Eine Differenzierung bei den Mietverträgen danach, ob es sich um einen Mietvertrag über Wohnraum oder um einen gewerblichen Mietvertrag handelt, wird nicht vorgenommen.[9]

 

Rn 7

Es kommt für die Anwendbarkeit des § 336 nicht darauf an, ob der Schuldner Eigentümer des unbeweglichen Gegenstandes ist.[10] § 336 findet sowohl in der Insolvenz des Eigentümers als auch in der Insolvenz des Nutzungsberechtigten Anwendung.[11]

 

Rn 8

Weil dingliche Rechte über unbewegliche Gegenstände wesentlich von der lex rei sitae geprägt werden, hielt es der Gesetzgeber für erforderlich, dass sich die Auswirkungen eines ausländischen Hauptinsolvenzverfahrens auf einen inländischen Grundstückskaufvertrag nach deutschem Recht richten. § 336 Satz 1 greift hier sowohl bei der Käufer- als auch bei der Verkäuferinsolvenz.[12]

 

Rn 9

Obwohl bei Verträgen über unbewegliche Gegenstände die lex rei sitae Anwendung findet, ist davon auszugehen, dass das Anfechtungsrecht (welches sich nach der lex fori concursus richtet, § 335[13]) nicht von dem Recht des Belegenheitsstaates überlagert wird.[14]

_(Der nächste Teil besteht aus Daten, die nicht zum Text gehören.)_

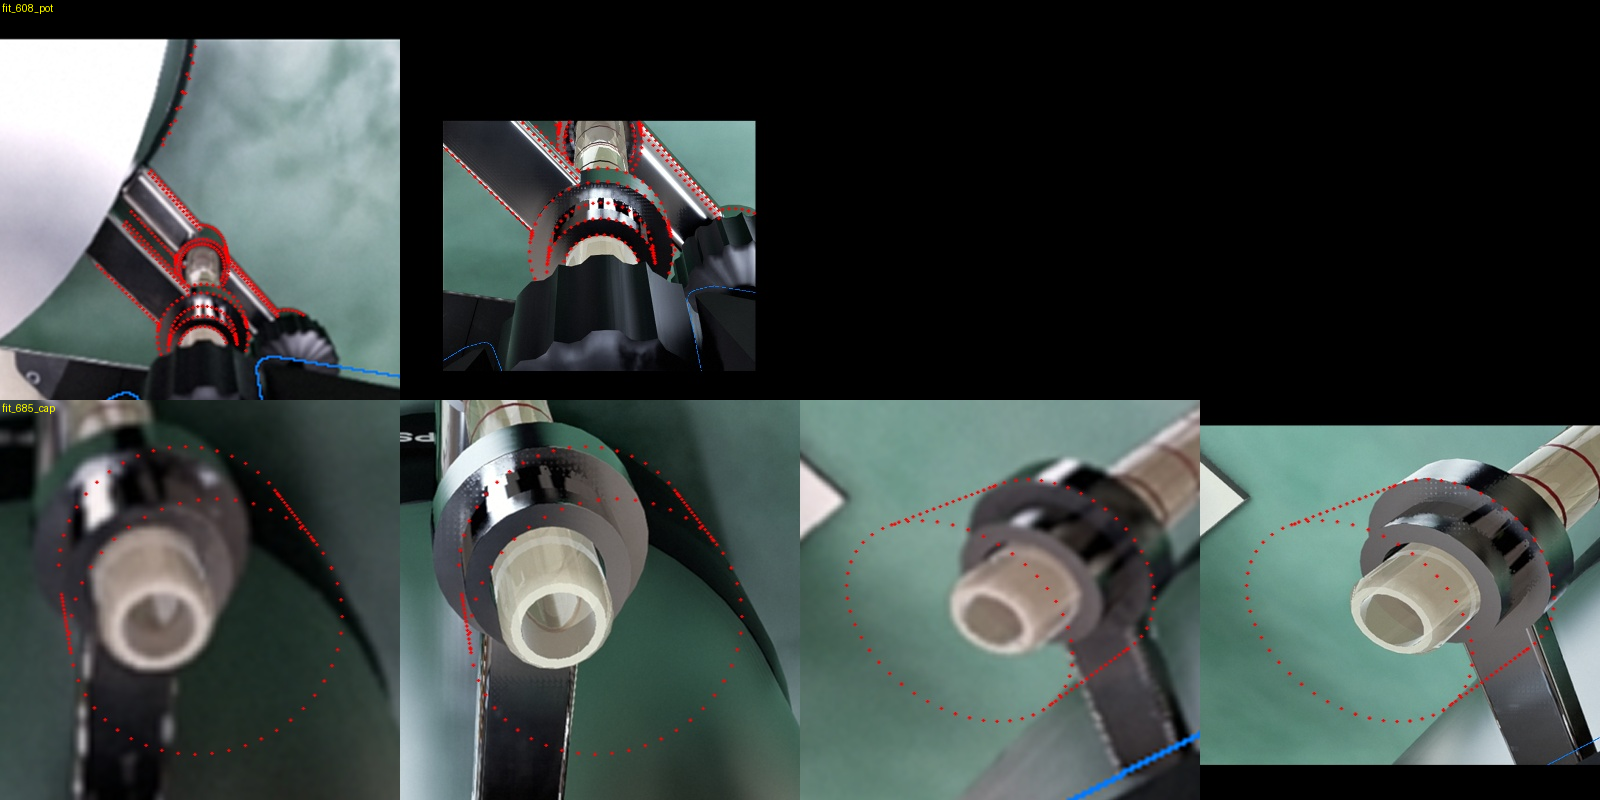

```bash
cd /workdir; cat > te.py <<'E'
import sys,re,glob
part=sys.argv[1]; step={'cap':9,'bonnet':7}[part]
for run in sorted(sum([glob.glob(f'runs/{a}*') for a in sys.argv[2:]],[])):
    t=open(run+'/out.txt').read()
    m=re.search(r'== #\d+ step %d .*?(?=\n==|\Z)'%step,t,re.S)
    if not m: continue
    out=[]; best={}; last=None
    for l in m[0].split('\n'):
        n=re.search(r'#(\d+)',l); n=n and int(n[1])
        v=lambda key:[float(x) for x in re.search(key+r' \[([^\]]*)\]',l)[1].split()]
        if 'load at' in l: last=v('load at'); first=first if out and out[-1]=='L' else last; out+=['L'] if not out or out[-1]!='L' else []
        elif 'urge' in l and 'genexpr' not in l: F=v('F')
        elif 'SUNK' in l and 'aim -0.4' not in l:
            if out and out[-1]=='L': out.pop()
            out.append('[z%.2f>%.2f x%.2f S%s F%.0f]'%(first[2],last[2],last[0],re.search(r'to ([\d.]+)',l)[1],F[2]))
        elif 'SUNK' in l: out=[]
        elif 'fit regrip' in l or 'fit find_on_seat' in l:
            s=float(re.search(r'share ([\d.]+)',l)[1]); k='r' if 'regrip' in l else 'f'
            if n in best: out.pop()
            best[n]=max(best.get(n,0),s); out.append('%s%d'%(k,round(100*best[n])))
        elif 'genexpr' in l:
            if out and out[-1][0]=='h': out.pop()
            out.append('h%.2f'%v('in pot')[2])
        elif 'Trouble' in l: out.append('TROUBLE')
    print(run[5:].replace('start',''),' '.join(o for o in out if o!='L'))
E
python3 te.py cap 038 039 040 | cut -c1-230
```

[1] Hanisch, ZIP 1992, 1125 (1129), ders., FS Merz, S. 159 (166).
[2] Eine Verweisung auf Art. 27 EGBGB hätte nach Ansicht des Gesetzgebers dann zu Schwierigkeiten geführt, wenn im Wege der freien Rechtswahl ein anderes Recht als das des Belegenheitsortes vereinbart worden wäre (BegrRegE, BT-Drs. 15/16, S. 18).
[3] Kritisch Braun-Tashiro, § 336 Rn. 3 f., die Norm stellt einen "erheblichen Eingriff in die Vertragsfreiheit" dar.
[4] § 380 RegE (BT-Drs. 12/2443, S. 68) sah nur eine Sonderregelung für Miet- und Pachtverhältnisse vor.
[5] BegrRegE, BT-Drs. 15/16, S. 18, kritisch zu dem weiten Anwendungsbereich Braun-Tashiro, § 336 Rn. 1.
[6] Kübler/Prütting/Bork-Paulus, § 336 Rn. 3; Uhlenbruck-Lüer, § 336 Rn. 1.
[7] BegrRegE, BT-Drs. 15/16, S. 18.
[8] Duursma-Kepplinger/Duursma/Chalupsky, EuInsVO, Art. 8 Rn. 7; Pannen-Riedemann, Art. 8 Rn. 2.
[9] Kritisch Liersch, NZI 2003, 302 (304).
[10] HK-Swierczok, § 336 Rn. 6 ff.; Duursma-Kepplinger/Duursma/Chalupsky, EuInsVO, Art. 8 Rn. 2; Pannen-Riedemann, Art. 8 Rn. 4; Mankowski/Müller/J. Schmidt-Mankowski, Art. 11 Rn. 13 f.
[11] Pannen-Riedemann, Art. 8 Rn. 4.
[12] Duursma-Kepplinger/Duursma/Chalupsky, EuInsVO, Art. 8 Rn. 2.
[14] So auch zur EuInsVO Duursma-Kepplinger/Duursma/Chalupsky, Art. 8 Rn. 10.

1.2 Zeitlicher Anwendungsbereich

 

Rn 10

§ 336 Satz 1 findet nur auf Verträge Anwendung, die zum Zeitpunkt der Insolvenzeröffnung bereits abgeschlossen waren.[15] Schließt der Insolvenzverwalter nach der Eröffnung des Insolvenzverfahrens Verträge über unbewegliche Gegenstände, so sind diese von der Ausnahmenorm des § 336 nicht erfasst.

 

Rn 11

Ob ein Vertrag zum Zeitpunkt der Insolvenzeröffnung bereits geschlossen war, bestimmt sich als Vorfrage nach dem Recht des Staates, das auf Grundlage der allgemeinen kollisionsrechtlichen Vorschriften zu ermitteln ist (vgl. Art. 8 Rom I-VO).[16] Problematisch ...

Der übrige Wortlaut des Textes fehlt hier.